The batteries of Examples 1 and 2 also have excellent battery performance, as is clear from the comparison with the battery of Comparative Example 1 in which the second electrolyte is not used. No decrease in battery performance as in the battery of Comparative Example 2 was observed.

[0053]

As described in the foregoing, in the present invention, without lowering the batteries performance, it was possible to shorten the injection time of the electrolyte into the battery.

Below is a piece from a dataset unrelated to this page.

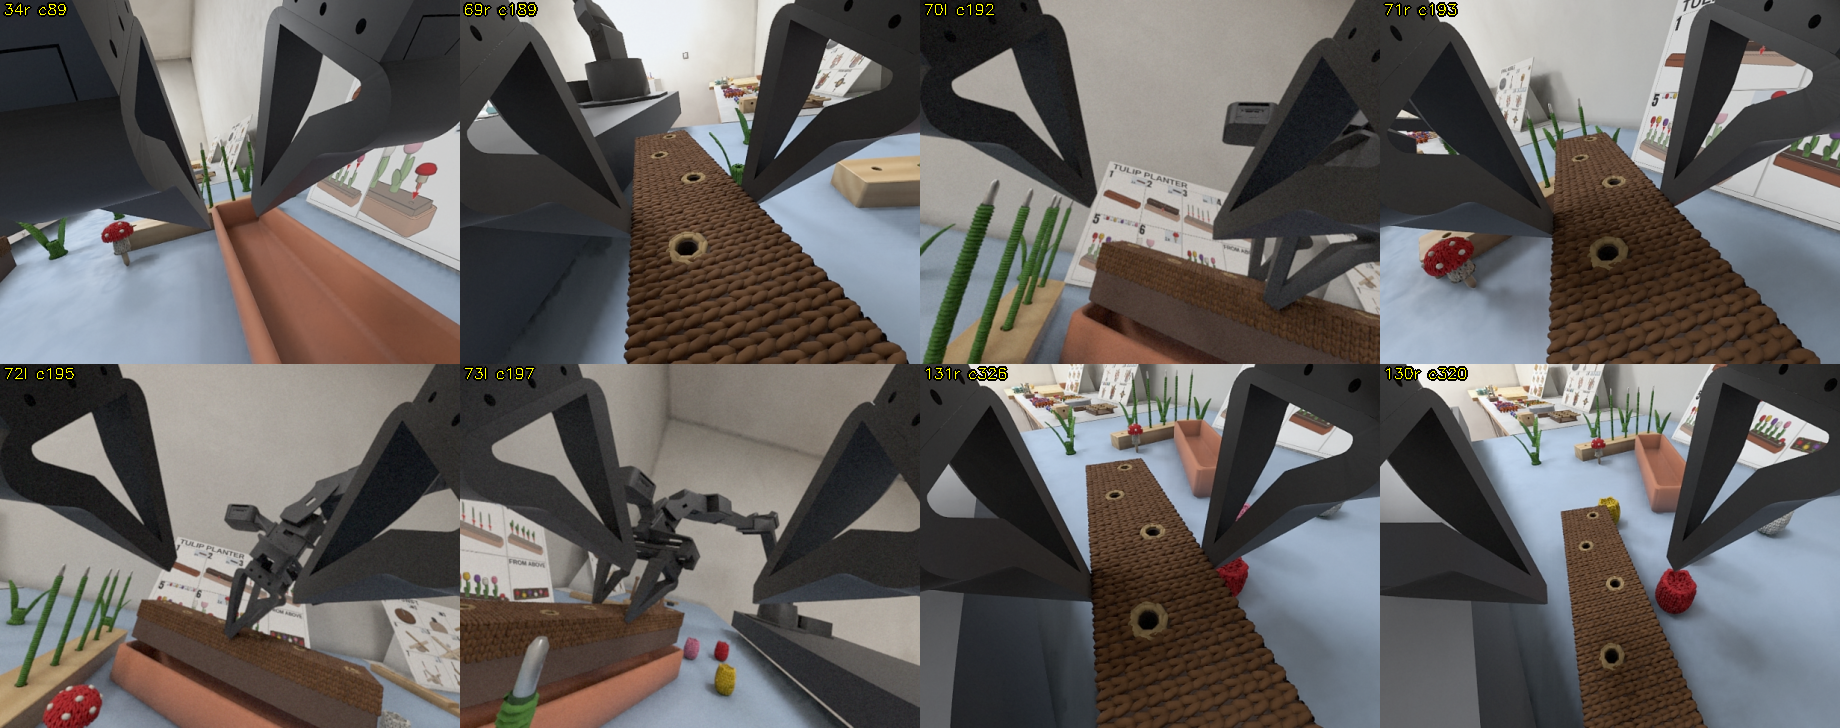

[Brief description of the drawings]

FIG. 1 is a cross-sectional view schematically showing one example of an organic electrolyte battery according to the present invention.

[Explanation of symbols]

 DESCRIPTION OF SYMBOLS 1 Positive electrode 2 Negative electrode 3 Separator 4 Electrolyte

Continuation of front page (56) References JP-A-4-47677 (JP, A) JP-A-5-47417 (JP, A) JP-A-5-74491 (JP, A) JP-A-5-326016 (JP) , A) (58) Field surveyed (Int.Cl. ⁷ , DB name) H01M 10/40 H01M 6/16

Claims (3)

(57) [Claims] 1. An organic electrolyte battery comprising a negative electrode, a positive electrode and an electrolyte, wherein -SO _2-
A second electrolyte comprising a bond or -CO- bond and an alkali metal or alkaline earth metal salt having an alkyl group of 2 to 15 carbon atoms, -SO ₂ - bond or -CO- binding
Alkali having a lower molecular weight than the second electrolyte
Metal, alkaline earth metal or quaternary ammonium salts
An organic electrolyte battery using a first electrolyte comprising: 2. An organic electrode comprising a negative electrode, a positive electrode and an electrolyte.
In the electrolyte battery, carbonate is used as a solvent for the electrolytic solution.
, Esters and sulfolane
90% by volume or more of all solvents alone or as a mixture of two or more
Used, as an electrolyte of the electrolytic solution, -SO ₂ - bond, or -
A having a CO-bond and an alkyl group having 2 to 15 carbon atoms;
A second electrode comprising a salt of a alkali metal or alkaline earth metal
A first electrolyte having a molecular weight smaller than that of the second electrolyte;
An organic electrolyte battery using: 3. A first electrolyte of the electrolytic solution, A alkali metal,
3. The organic electrolyte battery according to claim 2, comprising a salt of an alkaline earth metal or a quaternary ammonium.